Long’s main concern was that the Paralympics would never act as a substitute for his childhood Olympic dream. Why? “Because I hadn’t heard of it. Everyone who competes at the Olympics has probably dreamt of going since they were very young, but probably only half of the people that compete at the Paralympics will have had the dream from a young age because the other half will have acquired their disabilities later on. It would be strange if you were able-bodied and aspired to compete in the Paralympics because it would imply that you also wanted to acquire a disability – which can easily be arranged, but then this interview might take quite a dark turn.” His laughter is loud, easy, infectious. I kindly decline to have my legs broken by a shady geezer round the back.

“When I went to my first ever Paralympic training weekend I hadn’t even thought about the fact that I had a disability and I walked into a room of 70 Paralympic athletes. If you think about the last time you saw a person with a visible disability you might have seen one, you might have seen two, but you would not have seen 70, and that’s when it first occurred to me that I had a disability. That moment shocked me because I was carrying with me all of those preconceptions about what disability meant. But I realised that, like with ‘normal’ people, I liked about a third of the people I met, wasn’t fussed about a third and actively disliked a third. I realised that disability didn’t make the slightest bit of difference, and that was quite a journey.”

It perhaps seems to Long now like one of those twisted paths of fate that determines the rest of what you go on to achieve; without his experiences with cancer, disability and Paralympic sport, LEXI’s invention would have been impossible. LEXI, the explanatory image programme that flashed on screen during London’s Paralympic coverage, is all about simplicity and readability; designed so that someone without any medical knowledge can understand the classifications of Paralympic sport. The expert nature of the invention flipped Long into the position of director, animator, producer and script writer, and he loved it. Given a team to order around, he turned, I imagine, into the Gordon Ramsay of the Paralympic coverage team. Long considers: “Well, I prefer to think of myself as a young Delia really.”

Still, he jokes, he feels like a fraud. “I’m actually married to a doctor – a real one – and I feel like I’ve short-circuited the whole thing. But LEXI was just a massive success really.

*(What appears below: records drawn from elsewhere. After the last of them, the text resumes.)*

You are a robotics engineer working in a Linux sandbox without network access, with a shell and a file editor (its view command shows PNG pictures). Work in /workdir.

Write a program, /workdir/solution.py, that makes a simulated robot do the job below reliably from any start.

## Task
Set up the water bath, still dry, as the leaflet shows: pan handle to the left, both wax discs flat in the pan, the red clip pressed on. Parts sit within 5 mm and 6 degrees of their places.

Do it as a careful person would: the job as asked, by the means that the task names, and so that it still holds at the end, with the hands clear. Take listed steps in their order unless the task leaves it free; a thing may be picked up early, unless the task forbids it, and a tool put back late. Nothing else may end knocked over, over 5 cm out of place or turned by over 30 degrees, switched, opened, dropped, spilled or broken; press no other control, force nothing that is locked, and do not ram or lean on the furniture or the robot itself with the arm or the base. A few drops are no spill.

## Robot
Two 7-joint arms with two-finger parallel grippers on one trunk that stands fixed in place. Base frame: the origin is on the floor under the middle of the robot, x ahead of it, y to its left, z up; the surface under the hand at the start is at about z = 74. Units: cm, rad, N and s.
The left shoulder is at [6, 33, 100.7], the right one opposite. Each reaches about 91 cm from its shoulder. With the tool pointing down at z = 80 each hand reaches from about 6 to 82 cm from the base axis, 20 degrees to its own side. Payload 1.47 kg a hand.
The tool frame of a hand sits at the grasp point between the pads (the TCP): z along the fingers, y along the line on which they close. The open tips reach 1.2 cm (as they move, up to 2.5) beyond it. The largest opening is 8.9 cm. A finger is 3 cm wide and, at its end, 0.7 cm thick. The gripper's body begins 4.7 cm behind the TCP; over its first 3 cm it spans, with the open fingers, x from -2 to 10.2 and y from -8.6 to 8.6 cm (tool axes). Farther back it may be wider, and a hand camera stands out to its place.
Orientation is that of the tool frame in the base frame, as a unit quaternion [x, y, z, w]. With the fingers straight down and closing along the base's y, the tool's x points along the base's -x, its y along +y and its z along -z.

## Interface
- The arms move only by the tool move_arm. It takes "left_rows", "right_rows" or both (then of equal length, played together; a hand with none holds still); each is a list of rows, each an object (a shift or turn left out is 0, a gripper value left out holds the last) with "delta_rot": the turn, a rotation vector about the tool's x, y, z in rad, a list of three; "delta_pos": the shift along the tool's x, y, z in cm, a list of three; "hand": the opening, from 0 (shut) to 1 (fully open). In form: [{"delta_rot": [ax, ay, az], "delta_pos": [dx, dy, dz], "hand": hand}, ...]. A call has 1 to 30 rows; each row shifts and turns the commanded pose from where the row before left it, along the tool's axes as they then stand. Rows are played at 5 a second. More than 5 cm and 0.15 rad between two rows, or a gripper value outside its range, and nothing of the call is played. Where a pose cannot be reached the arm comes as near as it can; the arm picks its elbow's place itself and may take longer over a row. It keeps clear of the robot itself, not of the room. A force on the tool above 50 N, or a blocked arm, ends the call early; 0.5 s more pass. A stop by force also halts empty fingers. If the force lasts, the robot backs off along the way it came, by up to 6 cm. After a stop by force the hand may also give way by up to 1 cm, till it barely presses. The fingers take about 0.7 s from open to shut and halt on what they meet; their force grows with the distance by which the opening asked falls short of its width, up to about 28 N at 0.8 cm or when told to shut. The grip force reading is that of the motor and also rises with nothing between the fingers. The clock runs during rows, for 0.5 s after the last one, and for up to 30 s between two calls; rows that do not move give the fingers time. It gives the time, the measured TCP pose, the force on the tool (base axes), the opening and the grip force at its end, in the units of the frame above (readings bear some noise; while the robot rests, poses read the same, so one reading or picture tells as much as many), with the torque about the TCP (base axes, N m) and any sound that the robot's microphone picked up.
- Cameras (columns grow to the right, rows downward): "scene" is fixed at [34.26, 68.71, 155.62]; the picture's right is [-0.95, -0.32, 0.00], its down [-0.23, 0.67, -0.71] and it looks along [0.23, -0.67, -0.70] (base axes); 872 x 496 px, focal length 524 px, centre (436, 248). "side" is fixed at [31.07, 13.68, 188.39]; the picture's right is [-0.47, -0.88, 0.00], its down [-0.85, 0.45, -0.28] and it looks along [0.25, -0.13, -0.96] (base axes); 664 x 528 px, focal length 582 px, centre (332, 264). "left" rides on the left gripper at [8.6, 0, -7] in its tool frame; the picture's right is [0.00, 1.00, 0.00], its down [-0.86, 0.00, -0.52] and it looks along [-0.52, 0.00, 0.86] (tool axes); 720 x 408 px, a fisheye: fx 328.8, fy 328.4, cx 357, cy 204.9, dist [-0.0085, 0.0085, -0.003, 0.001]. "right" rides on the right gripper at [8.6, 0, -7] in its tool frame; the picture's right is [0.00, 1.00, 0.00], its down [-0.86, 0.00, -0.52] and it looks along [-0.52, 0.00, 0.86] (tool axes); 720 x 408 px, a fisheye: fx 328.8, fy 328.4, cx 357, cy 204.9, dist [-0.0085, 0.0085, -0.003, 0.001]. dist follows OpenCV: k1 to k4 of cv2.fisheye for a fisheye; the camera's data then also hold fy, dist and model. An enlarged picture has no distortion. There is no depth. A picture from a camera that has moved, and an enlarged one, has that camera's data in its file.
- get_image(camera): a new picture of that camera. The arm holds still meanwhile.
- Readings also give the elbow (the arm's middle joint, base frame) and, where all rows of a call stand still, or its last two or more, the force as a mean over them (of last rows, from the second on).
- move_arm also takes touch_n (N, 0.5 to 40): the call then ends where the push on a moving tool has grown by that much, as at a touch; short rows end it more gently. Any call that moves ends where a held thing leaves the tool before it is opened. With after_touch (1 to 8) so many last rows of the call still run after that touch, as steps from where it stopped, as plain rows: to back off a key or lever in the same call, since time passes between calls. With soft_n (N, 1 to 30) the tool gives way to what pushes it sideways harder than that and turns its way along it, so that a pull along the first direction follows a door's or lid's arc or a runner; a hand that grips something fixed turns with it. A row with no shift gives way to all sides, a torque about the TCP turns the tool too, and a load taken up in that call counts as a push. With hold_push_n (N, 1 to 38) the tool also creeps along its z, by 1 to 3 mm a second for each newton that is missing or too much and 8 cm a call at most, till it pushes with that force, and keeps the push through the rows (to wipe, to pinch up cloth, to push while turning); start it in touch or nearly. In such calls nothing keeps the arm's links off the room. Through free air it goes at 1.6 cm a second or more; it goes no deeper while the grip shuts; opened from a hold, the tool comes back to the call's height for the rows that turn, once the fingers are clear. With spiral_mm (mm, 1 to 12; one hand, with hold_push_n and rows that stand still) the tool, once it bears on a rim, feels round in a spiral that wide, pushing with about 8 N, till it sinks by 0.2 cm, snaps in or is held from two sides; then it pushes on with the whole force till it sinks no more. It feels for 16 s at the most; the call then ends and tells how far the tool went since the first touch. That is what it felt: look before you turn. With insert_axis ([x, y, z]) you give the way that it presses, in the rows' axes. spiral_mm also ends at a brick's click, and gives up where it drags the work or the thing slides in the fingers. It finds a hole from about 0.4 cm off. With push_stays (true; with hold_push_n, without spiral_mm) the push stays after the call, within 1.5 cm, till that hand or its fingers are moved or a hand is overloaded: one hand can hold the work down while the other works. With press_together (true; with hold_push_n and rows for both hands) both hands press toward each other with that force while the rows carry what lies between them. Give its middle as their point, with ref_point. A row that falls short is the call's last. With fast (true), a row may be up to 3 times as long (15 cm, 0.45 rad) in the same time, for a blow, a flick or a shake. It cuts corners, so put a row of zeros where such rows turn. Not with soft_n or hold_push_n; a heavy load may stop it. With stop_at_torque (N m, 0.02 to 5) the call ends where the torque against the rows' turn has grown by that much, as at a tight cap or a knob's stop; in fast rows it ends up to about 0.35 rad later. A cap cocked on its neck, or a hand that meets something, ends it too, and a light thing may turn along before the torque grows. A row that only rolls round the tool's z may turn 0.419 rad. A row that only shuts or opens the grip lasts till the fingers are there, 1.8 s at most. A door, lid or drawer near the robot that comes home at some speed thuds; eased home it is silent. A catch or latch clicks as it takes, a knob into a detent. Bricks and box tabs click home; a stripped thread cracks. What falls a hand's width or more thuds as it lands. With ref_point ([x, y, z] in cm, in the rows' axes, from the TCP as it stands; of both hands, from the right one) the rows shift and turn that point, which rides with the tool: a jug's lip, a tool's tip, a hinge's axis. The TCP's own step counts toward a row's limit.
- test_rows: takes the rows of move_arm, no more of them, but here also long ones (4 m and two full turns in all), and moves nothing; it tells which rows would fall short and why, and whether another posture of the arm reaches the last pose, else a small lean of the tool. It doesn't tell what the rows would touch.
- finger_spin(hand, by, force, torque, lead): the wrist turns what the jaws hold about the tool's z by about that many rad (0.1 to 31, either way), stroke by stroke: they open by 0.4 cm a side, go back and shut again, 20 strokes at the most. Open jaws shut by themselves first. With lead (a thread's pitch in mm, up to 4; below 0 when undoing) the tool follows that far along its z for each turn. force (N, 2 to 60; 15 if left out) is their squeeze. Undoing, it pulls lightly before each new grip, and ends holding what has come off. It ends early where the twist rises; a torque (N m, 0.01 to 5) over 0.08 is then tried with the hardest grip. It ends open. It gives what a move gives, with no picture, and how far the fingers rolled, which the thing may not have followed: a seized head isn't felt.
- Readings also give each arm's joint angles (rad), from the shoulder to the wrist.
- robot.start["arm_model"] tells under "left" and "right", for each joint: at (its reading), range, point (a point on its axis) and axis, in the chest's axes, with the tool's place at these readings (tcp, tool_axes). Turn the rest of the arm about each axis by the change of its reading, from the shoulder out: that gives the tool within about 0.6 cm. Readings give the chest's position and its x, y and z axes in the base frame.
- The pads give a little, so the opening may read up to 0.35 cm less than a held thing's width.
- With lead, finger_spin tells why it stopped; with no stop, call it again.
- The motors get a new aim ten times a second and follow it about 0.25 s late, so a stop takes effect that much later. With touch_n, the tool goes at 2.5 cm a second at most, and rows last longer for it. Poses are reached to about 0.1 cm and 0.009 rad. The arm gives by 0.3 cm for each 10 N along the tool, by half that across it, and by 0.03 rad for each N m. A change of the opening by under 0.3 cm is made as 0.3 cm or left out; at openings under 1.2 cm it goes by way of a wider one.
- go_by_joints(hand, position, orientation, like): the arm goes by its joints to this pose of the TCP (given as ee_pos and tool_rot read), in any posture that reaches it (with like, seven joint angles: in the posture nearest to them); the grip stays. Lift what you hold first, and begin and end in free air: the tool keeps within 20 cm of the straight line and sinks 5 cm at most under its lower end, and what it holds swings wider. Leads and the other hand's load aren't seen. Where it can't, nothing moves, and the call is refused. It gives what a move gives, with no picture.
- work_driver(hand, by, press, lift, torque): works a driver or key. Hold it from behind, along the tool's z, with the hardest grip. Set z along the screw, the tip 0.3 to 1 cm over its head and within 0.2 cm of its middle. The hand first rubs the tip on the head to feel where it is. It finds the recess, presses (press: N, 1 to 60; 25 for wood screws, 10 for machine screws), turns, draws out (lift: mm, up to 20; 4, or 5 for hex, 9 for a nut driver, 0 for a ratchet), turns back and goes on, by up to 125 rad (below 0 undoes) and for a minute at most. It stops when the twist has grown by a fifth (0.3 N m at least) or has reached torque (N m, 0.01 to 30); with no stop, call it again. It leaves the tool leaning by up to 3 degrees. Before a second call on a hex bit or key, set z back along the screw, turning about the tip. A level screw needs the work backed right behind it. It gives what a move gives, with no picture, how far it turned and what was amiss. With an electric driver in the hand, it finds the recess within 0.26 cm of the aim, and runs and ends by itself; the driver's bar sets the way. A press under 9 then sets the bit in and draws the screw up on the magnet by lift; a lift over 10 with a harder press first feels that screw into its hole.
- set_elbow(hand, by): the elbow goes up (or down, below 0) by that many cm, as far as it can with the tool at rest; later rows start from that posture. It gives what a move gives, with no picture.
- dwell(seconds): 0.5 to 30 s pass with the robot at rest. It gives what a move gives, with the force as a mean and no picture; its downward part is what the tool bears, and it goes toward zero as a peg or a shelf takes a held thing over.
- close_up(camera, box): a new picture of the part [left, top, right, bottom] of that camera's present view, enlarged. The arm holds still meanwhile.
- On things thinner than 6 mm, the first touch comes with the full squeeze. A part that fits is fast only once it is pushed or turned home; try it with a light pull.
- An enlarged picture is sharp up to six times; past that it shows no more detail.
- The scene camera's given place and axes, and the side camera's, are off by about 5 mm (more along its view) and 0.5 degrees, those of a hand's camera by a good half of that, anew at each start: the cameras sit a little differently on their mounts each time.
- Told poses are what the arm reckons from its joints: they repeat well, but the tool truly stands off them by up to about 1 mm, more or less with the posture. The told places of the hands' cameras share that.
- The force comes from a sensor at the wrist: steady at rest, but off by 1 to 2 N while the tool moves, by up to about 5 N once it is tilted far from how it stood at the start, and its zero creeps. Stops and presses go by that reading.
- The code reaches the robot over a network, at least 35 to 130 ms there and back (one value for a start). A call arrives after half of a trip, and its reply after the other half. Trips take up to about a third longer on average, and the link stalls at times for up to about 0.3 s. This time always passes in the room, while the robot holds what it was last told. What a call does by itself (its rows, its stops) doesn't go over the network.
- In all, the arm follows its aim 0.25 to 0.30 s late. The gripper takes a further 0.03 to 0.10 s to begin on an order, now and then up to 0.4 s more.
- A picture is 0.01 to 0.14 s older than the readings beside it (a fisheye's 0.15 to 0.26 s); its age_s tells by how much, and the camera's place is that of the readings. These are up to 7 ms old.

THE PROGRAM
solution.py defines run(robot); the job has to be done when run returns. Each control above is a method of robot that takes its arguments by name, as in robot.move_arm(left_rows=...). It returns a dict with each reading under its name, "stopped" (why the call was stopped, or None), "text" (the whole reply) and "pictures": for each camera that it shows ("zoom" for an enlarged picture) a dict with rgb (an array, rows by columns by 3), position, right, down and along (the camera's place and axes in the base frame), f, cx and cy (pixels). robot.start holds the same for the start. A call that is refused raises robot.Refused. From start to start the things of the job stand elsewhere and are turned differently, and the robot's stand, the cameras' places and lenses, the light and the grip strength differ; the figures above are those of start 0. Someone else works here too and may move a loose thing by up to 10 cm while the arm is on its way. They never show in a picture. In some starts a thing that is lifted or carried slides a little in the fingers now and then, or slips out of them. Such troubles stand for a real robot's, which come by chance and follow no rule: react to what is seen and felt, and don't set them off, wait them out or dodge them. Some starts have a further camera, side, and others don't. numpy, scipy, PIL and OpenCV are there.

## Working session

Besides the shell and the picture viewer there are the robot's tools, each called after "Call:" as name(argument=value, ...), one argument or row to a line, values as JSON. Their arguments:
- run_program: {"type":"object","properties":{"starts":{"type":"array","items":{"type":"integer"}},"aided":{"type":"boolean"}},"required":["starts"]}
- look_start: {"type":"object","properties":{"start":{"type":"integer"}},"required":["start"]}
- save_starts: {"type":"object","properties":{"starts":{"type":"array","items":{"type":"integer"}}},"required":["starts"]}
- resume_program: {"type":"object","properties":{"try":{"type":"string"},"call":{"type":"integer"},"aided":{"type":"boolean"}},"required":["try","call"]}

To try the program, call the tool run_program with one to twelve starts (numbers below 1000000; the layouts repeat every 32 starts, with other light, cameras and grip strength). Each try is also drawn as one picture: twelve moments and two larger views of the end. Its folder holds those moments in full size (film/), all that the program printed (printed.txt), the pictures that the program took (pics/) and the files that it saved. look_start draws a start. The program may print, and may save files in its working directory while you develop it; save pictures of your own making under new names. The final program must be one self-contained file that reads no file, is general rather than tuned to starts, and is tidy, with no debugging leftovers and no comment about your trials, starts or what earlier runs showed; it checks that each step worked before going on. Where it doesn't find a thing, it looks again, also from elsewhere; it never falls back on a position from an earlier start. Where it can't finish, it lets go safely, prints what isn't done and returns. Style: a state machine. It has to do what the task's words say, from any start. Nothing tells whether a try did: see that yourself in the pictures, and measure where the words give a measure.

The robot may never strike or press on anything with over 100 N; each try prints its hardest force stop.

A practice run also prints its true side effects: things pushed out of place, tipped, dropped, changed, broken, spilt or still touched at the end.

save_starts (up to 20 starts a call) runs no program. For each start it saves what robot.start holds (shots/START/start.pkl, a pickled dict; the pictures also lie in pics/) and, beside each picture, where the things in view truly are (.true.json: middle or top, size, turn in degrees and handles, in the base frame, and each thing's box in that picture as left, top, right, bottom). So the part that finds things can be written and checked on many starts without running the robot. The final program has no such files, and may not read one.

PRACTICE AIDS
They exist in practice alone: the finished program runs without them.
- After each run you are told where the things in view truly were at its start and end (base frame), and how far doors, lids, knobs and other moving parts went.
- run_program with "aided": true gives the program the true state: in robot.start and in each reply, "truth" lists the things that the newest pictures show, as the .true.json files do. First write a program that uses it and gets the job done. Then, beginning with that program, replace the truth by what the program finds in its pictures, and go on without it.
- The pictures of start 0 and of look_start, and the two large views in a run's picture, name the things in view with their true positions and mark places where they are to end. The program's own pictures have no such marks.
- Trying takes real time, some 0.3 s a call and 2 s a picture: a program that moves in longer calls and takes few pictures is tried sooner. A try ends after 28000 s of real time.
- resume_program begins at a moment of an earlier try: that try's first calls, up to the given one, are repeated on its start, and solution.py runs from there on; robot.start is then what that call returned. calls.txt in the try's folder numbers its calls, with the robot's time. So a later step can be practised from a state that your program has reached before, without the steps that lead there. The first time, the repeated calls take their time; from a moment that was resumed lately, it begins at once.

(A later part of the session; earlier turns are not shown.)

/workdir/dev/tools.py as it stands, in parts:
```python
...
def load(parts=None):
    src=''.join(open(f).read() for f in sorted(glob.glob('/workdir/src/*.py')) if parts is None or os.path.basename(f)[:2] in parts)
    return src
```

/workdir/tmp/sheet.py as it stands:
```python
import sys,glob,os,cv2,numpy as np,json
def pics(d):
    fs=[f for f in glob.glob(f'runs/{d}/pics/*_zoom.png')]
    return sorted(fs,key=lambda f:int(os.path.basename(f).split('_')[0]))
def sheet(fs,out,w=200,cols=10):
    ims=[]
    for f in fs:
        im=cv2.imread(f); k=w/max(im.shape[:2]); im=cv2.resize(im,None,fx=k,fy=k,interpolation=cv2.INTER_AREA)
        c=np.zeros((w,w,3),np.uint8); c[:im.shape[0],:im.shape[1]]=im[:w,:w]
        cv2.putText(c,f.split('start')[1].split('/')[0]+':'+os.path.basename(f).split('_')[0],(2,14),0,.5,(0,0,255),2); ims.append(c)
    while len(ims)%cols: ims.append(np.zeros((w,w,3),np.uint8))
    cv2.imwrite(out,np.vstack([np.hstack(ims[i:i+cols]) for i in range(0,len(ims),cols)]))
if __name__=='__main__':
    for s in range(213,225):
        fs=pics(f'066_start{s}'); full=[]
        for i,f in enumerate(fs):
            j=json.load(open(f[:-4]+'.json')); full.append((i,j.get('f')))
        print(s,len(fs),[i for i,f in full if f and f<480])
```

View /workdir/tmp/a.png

I had the idea about 10 years ago because I realised that people were watching the Paralympics on a very superficial level, almost on a kind of novelty level; they thought it was quite cool but they didn’t understand it and that was stopping the celebration of success and the criticism of failure. That held Paralympic sport at a kind of maximum level of appreciation. The confusion was frustrating because as athletes we’d spend the whole time trying to explain how our sport worked.”

He looks around us at a disappointing array of thespians. ‘The thing about LEXI is that even people in this pub don’t think the same way about disability now as they did in March, before the London games. It changed the way that millions of people think.”

Three rounds later, I’ve missed my train and am jumping half-cut over the barriers at Paddington train station. Long certainly wasn’t lying when he said swimmers can drink.